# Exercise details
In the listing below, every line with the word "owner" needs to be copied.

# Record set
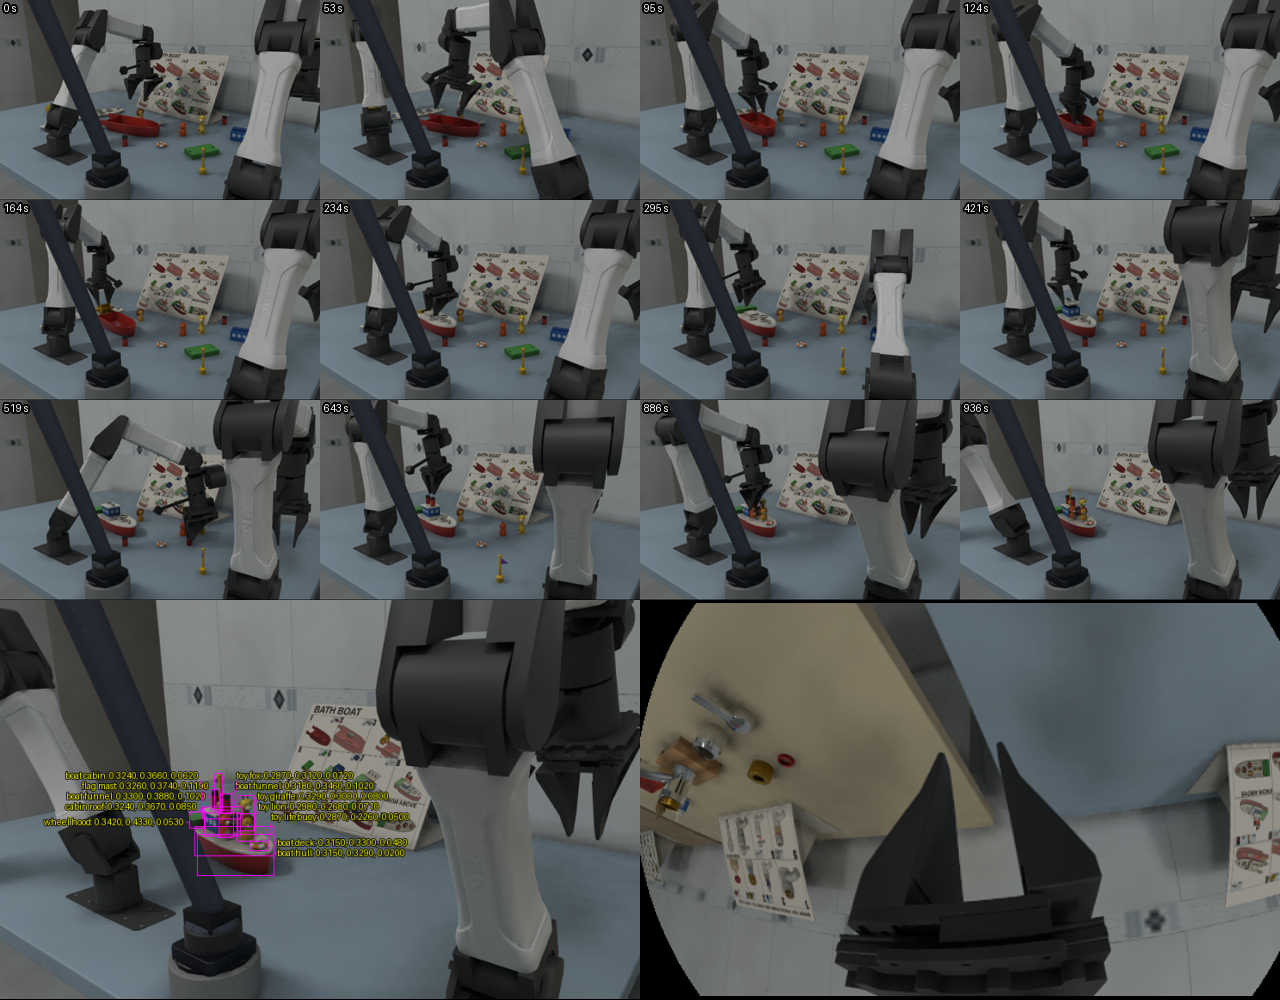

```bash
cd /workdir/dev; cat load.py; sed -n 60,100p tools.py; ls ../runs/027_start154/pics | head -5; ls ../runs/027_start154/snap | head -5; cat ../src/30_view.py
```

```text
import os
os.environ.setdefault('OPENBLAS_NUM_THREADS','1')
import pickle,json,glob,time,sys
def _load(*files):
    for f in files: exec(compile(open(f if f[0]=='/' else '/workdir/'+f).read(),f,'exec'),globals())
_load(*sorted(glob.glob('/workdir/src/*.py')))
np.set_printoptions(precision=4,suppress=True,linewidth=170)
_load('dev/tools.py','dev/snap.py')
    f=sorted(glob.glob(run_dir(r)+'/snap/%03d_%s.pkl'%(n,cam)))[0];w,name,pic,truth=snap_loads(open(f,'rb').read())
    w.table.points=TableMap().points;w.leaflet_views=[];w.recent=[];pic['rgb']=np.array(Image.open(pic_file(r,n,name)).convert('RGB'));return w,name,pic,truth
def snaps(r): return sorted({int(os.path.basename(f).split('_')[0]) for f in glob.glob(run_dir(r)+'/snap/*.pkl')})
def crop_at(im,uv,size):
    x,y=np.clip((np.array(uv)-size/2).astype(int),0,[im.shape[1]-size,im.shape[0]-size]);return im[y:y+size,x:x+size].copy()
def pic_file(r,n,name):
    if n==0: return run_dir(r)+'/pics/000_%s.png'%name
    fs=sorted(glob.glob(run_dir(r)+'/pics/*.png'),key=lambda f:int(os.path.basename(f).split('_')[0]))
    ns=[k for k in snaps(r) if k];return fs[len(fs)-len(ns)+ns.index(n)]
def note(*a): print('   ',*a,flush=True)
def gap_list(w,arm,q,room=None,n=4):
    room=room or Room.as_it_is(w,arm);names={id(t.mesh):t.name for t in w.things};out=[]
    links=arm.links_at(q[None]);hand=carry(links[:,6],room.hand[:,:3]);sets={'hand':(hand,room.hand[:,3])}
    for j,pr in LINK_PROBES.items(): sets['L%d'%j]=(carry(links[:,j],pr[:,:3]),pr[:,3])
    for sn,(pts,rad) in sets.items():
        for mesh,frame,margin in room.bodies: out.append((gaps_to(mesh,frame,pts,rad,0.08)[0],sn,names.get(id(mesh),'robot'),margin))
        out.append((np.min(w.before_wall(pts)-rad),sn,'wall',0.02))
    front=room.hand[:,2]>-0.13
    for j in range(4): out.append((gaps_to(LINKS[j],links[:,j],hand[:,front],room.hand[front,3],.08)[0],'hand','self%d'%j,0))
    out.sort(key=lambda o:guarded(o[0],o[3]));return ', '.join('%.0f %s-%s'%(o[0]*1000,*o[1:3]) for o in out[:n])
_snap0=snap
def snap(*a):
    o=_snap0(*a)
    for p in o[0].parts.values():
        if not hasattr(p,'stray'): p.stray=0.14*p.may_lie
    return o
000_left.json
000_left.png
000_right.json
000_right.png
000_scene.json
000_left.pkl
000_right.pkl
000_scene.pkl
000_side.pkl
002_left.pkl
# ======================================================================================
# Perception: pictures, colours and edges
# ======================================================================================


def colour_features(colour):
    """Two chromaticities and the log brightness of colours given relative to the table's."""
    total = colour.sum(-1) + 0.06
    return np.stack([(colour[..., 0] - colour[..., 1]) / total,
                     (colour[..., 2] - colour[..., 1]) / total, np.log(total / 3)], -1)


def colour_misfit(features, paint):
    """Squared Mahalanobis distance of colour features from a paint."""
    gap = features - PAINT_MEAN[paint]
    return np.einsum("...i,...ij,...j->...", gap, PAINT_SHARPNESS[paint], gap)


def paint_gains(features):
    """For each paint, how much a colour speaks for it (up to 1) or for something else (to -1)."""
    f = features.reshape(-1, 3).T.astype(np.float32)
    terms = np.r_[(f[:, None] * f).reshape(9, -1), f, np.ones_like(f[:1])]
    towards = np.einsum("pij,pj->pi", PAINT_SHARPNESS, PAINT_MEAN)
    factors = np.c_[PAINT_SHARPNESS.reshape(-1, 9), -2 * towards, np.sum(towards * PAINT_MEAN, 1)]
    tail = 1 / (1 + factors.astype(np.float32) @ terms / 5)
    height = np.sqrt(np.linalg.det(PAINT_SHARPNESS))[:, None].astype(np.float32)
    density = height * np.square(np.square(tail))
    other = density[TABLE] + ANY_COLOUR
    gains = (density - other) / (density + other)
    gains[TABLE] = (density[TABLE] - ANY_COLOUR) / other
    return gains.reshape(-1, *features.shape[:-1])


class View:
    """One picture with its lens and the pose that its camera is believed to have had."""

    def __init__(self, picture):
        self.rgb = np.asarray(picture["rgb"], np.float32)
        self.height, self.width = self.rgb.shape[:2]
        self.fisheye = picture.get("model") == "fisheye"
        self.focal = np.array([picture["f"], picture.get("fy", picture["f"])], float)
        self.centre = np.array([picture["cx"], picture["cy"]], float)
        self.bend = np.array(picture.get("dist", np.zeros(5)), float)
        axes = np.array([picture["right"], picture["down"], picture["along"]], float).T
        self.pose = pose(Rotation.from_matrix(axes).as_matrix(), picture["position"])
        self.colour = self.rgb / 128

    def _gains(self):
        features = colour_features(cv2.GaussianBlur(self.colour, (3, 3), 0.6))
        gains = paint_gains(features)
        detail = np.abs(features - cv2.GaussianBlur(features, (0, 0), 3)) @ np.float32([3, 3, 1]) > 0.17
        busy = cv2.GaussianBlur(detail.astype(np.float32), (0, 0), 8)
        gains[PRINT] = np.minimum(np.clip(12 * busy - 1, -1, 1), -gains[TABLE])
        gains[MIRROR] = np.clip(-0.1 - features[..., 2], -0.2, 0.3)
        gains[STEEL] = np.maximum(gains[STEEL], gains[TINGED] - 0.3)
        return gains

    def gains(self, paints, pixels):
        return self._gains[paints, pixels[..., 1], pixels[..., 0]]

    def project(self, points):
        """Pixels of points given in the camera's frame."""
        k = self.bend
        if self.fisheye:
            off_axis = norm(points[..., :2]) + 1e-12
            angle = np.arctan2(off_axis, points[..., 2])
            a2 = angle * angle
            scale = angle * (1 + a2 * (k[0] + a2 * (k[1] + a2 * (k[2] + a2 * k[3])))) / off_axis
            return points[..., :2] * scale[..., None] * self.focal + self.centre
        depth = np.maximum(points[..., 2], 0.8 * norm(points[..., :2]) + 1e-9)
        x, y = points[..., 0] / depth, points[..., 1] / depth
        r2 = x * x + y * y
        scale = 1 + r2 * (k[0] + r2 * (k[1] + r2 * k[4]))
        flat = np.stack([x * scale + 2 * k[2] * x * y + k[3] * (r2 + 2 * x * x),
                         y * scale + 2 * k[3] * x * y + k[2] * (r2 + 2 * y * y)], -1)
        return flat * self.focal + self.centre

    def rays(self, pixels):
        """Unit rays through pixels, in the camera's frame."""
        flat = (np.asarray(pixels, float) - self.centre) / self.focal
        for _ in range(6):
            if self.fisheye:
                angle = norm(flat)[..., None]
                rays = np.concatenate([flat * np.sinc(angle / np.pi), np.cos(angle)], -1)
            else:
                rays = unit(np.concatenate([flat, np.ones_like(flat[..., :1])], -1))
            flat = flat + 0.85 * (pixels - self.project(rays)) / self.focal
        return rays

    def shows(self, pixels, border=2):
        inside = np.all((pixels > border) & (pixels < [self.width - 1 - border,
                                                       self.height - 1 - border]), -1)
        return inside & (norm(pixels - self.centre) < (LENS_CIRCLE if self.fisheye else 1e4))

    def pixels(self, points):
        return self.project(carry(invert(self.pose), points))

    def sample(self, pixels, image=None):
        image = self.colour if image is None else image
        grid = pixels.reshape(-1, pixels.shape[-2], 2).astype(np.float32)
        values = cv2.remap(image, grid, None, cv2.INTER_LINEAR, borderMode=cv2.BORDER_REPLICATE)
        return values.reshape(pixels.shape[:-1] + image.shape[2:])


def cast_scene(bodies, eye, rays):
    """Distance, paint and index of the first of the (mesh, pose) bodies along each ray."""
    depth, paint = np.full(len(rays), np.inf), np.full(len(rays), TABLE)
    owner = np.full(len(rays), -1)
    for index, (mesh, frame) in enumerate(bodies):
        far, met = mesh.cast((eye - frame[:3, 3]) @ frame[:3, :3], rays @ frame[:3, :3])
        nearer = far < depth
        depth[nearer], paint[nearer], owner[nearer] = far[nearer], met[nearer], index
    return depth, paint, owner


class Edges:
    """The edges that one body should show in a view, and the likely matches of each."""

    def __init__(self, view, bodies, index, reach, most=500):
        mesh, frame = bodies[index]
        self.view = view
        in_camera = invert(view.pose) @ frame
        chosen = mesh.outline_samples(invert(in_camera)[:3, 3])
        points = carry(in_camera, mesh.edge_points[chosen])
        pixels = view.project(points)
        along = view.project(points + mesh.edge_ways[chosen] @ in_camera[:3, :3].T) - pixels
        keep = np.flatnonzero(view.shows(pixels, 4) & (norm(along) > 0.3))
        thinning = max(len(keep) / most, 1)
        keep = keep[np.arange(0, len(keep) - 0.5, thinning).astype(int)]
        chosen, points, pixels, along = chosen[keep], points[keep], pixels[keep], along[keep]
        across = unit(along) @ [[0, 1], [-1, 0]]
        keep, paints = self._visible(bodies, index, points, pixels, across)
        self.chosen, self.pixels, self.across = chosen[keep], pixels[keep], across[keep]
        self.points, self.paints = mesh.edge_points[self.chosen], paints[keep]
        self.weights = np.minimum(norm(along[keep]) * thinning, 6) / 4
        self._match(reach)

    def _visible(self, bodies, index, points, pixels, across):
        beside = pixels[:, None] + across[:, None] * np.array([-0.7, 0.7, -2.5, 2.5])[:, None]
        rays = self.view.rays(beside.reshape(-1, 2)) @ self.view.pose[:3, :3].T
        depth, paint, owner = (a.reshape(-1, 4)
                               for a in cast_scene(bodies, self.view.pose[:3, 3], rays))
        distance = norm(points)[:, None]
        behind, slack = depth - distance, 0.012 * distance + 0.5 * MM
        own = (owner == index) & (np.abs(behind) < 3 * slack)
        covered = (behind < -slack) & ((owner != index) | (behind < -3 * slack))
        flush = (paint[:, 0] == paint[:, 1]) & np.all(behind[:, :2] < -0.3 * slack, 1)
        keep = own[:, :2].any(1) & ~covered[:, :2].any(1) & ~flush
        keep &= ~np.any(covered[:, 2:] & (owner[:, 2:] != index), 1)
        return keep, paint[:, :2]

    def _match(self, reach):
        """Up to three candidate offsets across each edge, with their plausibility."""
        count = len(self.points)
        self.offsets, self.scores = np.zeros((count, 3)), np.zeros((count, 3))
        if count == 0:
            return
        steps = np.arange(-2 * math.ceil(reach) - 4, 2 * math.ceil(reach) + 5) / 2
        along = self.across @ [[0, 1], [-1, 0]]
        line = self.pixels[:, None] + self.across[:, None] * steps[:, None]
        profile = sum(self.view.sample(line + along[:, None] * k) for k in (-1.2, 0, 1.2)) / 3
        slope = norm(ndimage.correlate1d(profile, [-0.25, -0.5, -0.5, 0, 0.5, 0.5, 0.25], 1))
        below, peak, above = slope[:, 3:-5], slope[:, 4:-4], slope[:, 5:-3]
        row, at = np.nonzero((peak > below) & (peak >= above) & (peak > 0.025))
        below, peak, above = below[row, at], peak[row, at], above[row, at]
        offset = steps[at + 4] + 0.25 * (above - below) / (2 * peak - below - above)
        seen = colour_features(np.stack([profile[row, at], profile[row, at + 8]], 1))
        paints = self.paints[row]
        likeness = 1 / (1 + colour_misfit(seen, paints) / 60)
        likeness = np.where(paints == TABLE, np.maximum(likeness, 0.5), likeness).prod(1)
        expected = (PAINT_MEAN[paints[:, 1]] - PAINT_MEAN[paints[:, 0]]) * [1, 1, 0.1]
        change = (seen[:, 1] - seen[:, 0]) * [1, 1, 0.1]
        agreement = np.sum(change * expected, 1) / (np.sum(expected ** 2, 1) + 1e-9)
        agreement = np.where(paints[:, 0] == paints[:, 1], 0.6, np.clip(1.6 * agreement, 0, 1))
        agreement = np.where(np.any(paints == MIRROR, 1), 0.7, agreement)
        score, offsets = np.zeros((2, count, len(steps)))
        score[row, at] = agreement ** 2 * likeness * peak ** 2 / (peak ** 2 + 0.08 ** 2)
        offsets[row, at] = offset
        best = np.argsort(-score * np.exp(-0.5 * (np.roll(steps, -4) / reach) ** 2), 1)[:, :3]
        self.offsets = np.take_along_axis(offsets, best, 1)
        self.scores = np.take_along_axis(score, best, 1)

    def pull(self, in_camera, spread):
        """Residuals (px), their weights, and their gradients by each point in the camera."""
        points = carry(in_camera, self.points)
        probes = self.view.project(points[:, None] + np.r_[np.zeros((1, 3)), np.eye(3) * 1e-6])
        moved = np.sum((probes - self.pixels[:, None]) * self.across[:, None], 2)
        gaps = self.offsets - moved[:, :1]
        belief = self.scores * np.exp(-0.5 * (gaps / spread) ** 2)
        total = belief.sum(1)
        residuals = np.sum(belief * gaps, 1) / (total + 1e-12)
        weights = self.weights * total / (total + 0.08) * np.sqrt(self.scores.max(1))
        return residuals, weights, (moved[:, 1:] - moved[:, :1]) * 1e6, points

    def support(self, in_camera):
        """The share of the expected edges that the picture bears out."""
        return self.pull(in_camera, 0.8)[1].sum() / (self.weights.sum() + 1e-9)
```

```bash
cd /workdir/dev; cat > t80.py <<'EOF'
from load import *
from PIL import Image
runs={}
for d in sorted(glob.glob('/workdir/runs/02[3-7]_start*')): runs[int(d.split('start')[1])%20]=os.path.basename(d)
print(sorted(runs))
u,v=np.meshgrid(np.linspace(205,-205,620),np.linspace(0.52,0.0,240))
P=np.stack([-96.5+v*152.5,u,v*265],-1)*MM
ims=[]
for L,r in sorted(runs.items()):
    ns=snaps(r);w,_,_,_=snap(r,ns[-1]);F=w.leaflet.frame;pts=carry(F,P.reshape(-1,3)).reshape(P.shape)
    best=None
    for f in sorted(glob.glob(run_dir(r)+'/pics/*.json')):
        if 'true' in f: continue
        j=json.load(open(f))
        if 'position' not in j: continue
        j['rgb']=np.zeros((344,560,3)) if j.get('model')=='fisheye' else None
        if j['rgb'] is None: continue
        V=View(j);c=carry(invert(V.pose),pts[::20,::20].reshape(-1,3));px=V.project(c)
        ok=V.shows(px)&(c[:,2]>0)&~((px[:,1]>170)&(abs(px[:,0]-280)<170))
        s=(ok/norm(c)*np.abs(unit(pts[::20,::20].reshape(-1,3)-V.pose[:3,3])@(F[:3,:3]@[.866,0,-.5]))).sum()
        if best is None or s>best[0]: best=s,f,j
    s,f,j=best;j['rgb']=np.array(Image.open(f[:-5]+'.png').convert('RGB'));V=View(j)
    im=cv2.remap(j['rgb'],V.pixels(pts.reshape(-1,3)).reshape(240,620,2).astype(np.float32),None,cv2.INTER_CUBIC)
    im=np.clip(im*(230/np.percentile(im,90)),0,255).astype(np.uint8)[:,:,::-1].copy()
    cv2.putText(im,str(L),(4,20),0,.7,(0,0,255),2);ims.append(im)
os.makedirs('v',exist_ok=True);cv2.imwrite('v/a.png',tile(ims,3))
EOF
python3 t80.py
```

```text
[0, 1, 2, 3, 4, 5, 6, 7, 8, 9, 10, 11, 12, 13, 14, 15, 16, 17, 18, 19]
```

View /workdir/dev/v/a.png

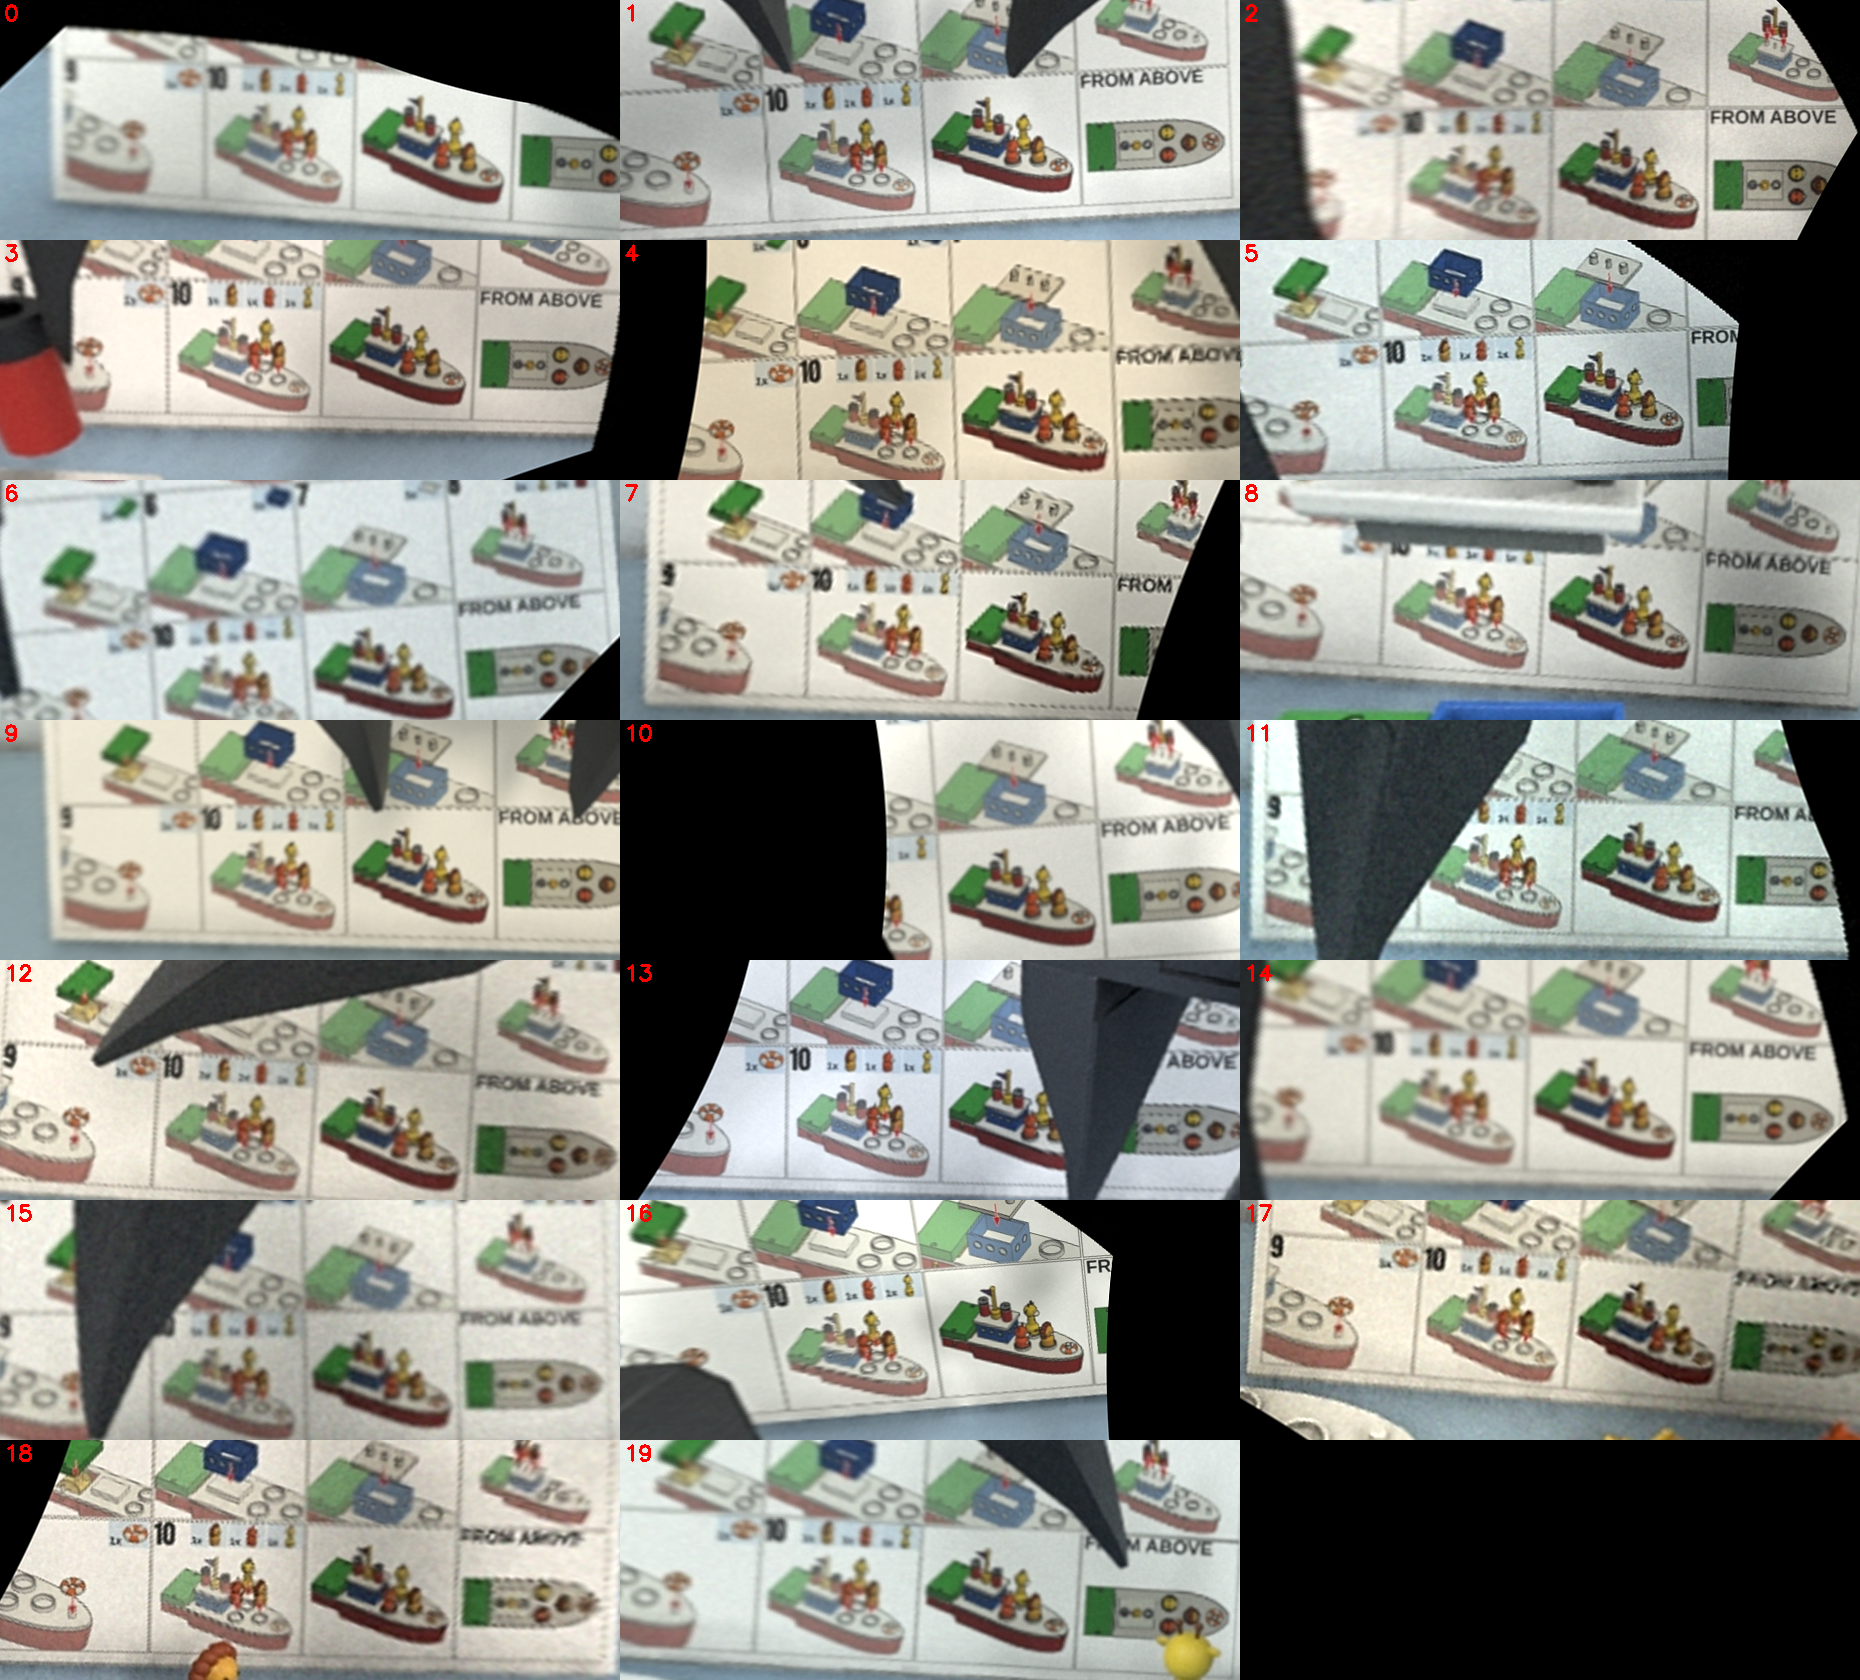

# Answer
    owner = np.full(len(rays), -1)
        depth[nearer], paint[nearer], owner[nearer] = far[nearer], met[nearer], index
    return depth, paint, owner
        depth, paint, owner = (a.reshape(-1, 4)
        own = (owner == index) & (np.abs(behind) < 3 * slack)
        covered = (behind < -slack) & ((owner != index) | (behind < -3 * slack))
        keep &= ~np.any(covered[:, 2:] & (owner[:, 2:] != index), 1)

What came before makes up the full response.